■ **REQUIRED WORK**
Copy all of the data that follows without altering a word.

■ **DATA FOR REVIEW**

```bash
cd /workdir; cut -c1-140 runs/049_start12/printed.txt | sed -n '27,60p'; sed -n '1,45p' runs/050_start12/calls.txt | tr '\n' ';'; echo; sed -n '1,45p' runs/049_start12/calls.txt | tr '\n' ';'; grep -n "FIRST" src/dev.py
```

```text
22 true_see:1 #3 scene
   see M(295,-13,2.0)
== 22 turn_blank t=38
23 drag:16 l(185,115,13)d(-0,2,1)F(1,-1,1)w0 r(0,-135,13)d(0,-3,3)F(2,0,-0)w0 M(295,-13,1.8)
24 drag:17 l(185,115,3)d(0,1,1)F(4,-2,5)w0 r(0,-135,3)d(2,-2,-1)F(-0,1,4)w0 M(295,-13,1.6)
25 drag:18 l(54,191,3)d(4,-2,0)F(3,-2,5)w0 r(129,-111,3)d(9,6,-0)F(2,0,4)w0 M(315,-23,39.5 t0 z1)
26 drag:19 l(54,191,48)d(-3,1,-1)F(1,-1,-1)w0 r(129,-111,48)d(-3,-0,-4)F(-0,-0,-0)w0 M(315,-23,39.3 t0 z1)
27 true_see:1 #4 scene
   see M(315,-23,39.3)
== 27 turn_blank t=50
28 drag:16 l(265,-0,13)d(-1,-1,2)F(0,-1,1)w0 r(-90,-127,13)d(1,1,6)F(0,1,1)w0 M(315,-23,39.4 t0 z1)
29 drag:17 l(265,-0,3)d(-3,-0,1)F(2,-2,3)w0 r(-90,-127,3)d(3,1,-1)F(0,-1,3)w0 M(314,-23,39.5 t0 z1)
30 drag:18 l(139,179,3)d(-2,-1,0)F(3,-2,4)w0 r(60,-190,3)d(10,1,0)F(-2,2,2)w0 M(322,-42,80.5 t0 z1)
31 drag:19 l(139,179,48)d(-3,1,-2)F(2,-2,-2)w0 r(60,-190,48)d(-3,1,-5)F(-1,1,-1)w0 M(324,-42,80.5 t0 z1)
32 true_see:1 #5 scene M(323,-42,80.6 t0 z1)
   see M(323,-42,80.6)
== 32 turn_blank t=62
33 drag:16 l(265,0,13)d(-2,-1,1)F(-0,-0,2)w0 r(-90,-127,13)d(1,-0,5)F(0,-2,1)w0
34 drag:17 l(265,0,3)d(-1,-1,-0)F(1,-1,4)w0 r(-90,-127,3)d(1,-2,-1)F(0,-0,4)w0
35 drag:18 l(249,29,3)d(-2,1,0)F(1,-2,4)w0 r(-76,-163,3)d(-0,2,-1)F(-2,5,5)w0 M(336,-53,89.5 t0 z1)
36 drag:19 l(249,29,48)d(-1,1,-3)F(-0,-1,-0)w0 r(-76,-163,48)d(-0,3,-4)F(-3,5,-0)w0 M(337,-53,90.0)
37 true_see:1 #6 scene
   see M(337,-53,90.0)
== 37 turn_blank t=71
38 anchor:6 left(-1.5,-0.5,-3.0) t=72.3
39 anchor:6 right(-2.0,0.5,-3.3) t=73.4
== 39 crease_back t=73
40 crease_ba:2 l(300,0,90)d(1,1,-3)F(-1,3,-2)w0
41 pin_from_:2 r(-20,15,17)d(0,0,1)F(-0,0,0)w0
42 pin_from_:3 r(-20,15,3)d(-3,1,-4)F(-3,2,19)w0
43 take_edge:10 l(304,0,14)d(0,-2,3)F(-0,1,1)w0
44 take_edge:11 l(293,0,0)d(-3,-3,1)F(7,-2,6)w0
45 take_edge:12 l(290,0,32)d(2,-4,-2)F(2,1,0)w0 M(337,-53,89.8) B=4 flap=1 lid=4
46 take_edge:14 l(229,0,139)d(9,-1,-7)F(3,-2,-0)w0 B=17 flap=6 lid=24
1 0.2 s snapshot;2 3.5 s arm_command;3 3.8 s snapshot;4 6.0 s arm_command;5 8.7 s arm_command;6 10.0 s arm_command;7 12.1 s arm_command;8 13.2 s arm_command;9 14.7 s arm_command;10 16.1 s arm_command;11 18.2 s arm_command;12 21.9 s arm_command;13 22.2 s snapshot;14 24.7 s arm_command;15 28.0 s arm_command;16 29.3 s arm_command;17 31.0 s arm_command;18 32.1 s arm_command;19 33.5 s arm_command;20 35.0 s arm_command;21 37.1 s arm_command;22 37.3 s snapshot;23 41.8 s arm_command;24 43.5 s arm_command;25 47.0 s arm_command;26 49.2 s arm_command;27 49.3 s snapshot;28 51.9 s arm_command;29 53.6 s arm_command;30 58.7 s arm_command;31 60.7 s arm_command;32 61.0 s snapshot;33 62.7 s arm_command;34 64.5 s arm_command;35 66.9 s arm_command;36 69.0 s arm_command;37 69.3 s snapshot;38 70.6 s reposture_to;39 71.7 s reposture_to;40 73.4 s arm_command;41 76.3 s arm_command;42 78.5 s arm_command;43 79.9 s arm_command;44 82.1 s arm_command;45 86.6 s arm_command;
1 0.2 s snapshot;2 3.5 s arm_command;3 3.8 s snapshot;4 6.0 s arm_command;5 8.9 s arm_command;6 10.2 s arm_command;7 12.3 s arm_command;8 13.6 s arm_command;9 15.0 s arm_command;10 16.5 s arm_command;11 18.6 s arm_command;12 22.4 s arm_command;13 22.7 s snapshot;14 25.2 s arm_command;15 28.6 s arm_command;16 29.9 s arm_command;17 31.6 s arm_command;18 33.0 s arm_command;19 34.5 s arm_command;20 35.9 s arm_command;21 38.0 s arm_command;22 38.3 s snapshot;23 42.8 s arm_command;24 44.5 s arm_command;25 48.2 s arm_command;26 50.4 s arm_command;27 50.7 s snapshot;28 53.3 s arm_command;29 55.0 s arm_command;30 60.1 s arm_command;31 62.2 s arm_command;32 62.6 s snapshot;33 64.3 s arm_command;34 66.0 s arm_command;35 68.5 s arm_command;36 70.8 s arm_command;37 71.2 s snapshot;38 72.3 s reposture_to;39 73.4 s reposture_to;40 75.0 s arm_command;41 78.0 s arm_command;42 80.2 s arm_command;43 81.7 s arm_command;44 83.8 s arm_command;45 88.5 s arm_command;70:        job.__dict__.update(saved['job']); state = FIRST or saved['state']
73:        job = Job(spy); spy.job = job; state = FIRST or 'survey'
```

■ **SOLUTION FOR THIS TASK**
```bash
cd /workdir; cut -c1-140 runs/049_start12/printed.txt | sed -n '27,60p'; sed -n '1,45p' runs/050_start12/calls.txt | tr '\n' ';'; echo; sed -n '1,45p' runs/049_start12/calls.txt | tr '\n' ';'; grep -n "FIRST" src/dev.py
```

```text
22 true_see:1 #3 scene
   see M(295,-13,2.0)
== 22 turn_blank t=38
23 drag:16 l(185,115,13)d(-0,2,1)F(1,-1,1)w0 r(0,-135,13)d(0,-3,3)F(2,0,-0)w0 M(295,-13,1.8)
24 drag:17 l(185,115,3)d(0,1,1)F(4,-2,5)w0 r(0,-135,3)d(2,-2,-1)F(-0,1,4)w0 M(295,-13,1.6)
25 drag:18 l(54,191,3)d(4,-2,0)F(3,-2,5)w0 r(129,-111,3)d(9,6,-0)F(2,0,4)w0 M(315,-23,39.5 t0 z1)
26 drag:19 l(54,191,48)d(-3,1,-1)F(1,-1,-1)w0 r(129,-111,48)d(-3,-0,-4)F(-0,-0,-0)w0 M(315,-23,39.3 t0 z1)
27 true_see:1 #4 scene
   see M(315,-23,39.3)
== 27 turn_blank t=50
28 drag:16 l(265,-0,13)d(-1,-1,2)F(0,-1,1)w0 r(-90,-127,13)d(1,1,6)F(0,1,1)w0 M(315,-23,39.4 t0 z1)
29 drag:17 l(265,-0,3)d(-3,-0,1)F(2,-2,3)w0 r(-90,-127,3)d(3,1,-1)F(0,-1,3)w0 M(314,-23,39.5 t0 z1)
30 drag:18 l(139,179,3)d(-2,-1,0)F(3,-2,4)w0 r(60,-190,3)d(10,1,0)F(-2,2,2)w0 M(322,-42,80.5 t0 z1)
31 drag:19 l(139,179,48)d(-3,1,-2)F(2,-2,-2)w0 r(60,-190,48)d(-3,1,-5)F(-1,1,-1)w0 M(324,-42,80.5 t0 z1)
32 true_see:1 #5 scene M(323,-42,80.6 t0 z1)
   see M(323,-42,80.6)
== 32 turn_blank t=62
33 drag:16 l(265,0,13)d(-2,-1,1)F(-0,-0,2)w0 r(-90,-127,13)d(1,-0,5)F(0,-2,1)w0
34 drag:17 l(265,0,3)d(-1,-1,-0)F(1,-1,4)w0 r(-90,-127,3)d(1,-2,-1)F(0,-0,4)w0
35 drag:18 l(249,29,3)d(-2,1,0)F(1,-2,4)w0 r(-76,-163,3)d(-0,2,-1)F(-2,5,5)w0 M(336,-53,89.5 t0 z1)
36 drag:19 l(249,29,48)d(-1,1,-3)F(-0,-1,-0)w0 r(-76,-163,48)d(-0,3,-4)F(-3,5,-0)w0 M(337,-53,90.0)
37 true_see:1 #6 scene
   see M(337,-53,90.0)
== 37 turn_blank t=71
38 anchor:6 left(-1.5,-0.5,-3.0) t=72.3
39 anchor:6 right(-2.0,0.5,-3.3) t=73.4
== 39 crease_back t=73
40 crease_ba:2 l(300,0,90)d(1,1,-3)F(-1,3,-2)w0
41 pin_from_:2 r(-20,15,17)d(0,0,1)F(-0,0,0)w0
42 pin_from_:3 r(-20,15,3)d(-3,1,-4)F(-3,2,19)w0
43 take_edge:10 l(304,0,14)d(0,-2,3)F(-0,1,1)w0
44 take_edge:11 l(293,0,0)d(-3,-3,1)F(7,-2,6)w0
45 take_edge:12 l(290,0,32)d(2,-4,-2)F(2,1,0)w0 M(337,-53,89.8) B=4 flap=1 lid=4
46 take_edge:14 l(229,0,139)d(9,-1,-7)F(3,-2,-0)w0 B=17 flap=6 lid=24
1 0.2 s snapshot;2 3.5 s arm_command;3 3.8 s snapshot;4 6.0 s arm_command;5 8.7 s arm_command;6 10.0 s arm_command;7 12.1 s arm_command;8 13.2 s arm_command;9 14.7 s arm_command;10 16.1 s arm_command;11 18.2 s arm_command;12 21.9 s arm_command;13 22.2 s snapshot;14 24.7 s arm_command;15 28.0 s arm_command;16 29.3 s arm_command;17 31.0 s arm_command;18 32.1 s arm_command;19 33.5 s arm_command;20 35.0 s arm_command;21 37.1 s arm_command;22 37.3 s snapshot;23 41.8 s arm_command;24 43.5 s arm_command;25 47.0 s arm_command;26 49.2 s arm_command;27 49.3 s snapshot;28 51.9 s arm_command;29 53.6 s arm_command;30 58.7 s arm_command;31 60.7 s arm_command;32 61.0 s snapshot;33 62.7 s arm_command;34 64.5 s arm_command;35 66.9 s arm_command;36 69.0 s arm_command;37 69.3 s snapshot;38 70.6 s reposture_to;39 71.7 s reposture_to;40 73.4 s arm_command;41 76.3 s arm_command;42 78.5 s arm_command;43 79.9 s arm_command;44 82.1 s arm_command;45 86.6 s arm_command;
1 0.2 s snapshot;2 3.5 s arm_command;3 3.8 s snapshot;4 6.0 s arm_command;5 8.9 s arm_command;6 10.2 s arm_command;7 12.3 s arm_command;8 13.6 s arm_command;9 15.0 s arm_command;10 16.5 s arm_command;11 18.6 s arm_command;12 22.4 s arm_command;13 22.7 s snapshot;14 25.2 s arm_command;15 28.6 s arm_command;16 29.9 s arm_command;17 31.6 s arm_command;18 33.0 s arm_command;19 34.5 s arm_command;20 35.9 s arm_command;21 38.0 s arm_command;22 38.3 s snapshot;23 42.8 s arm_command;24 44.5 s arm_command;25 48.2 s arm_command;26 50.4 s arm_command;27 50.7 s snapshot;28 53.3 s arm_command;29 55.0 s arm_command;30 60.1 s arm_command;31 62.2 s arm_command;32 62.6 s snapshot;33 64.3 s arm_command;34 66.0 s arm_command;35 68.5 s arm_command;36 70.8 s arm_command;37 71.2 s snapshot;38 72.3 s reposture_to;39 73.4 s reposture_to;40 75.0 s arm_command;41 78.0 s arm_command;42 80.2 s arm_command;43 81.7 s arm_command;44 83.8 s arm_command;45 88.5 s arm_command;70:        job.__dict__.update(saved['job']); state = FIRST or saved['state']
73:        job = Job(spy); spy.job = job; state = FIRST or 'survey'
```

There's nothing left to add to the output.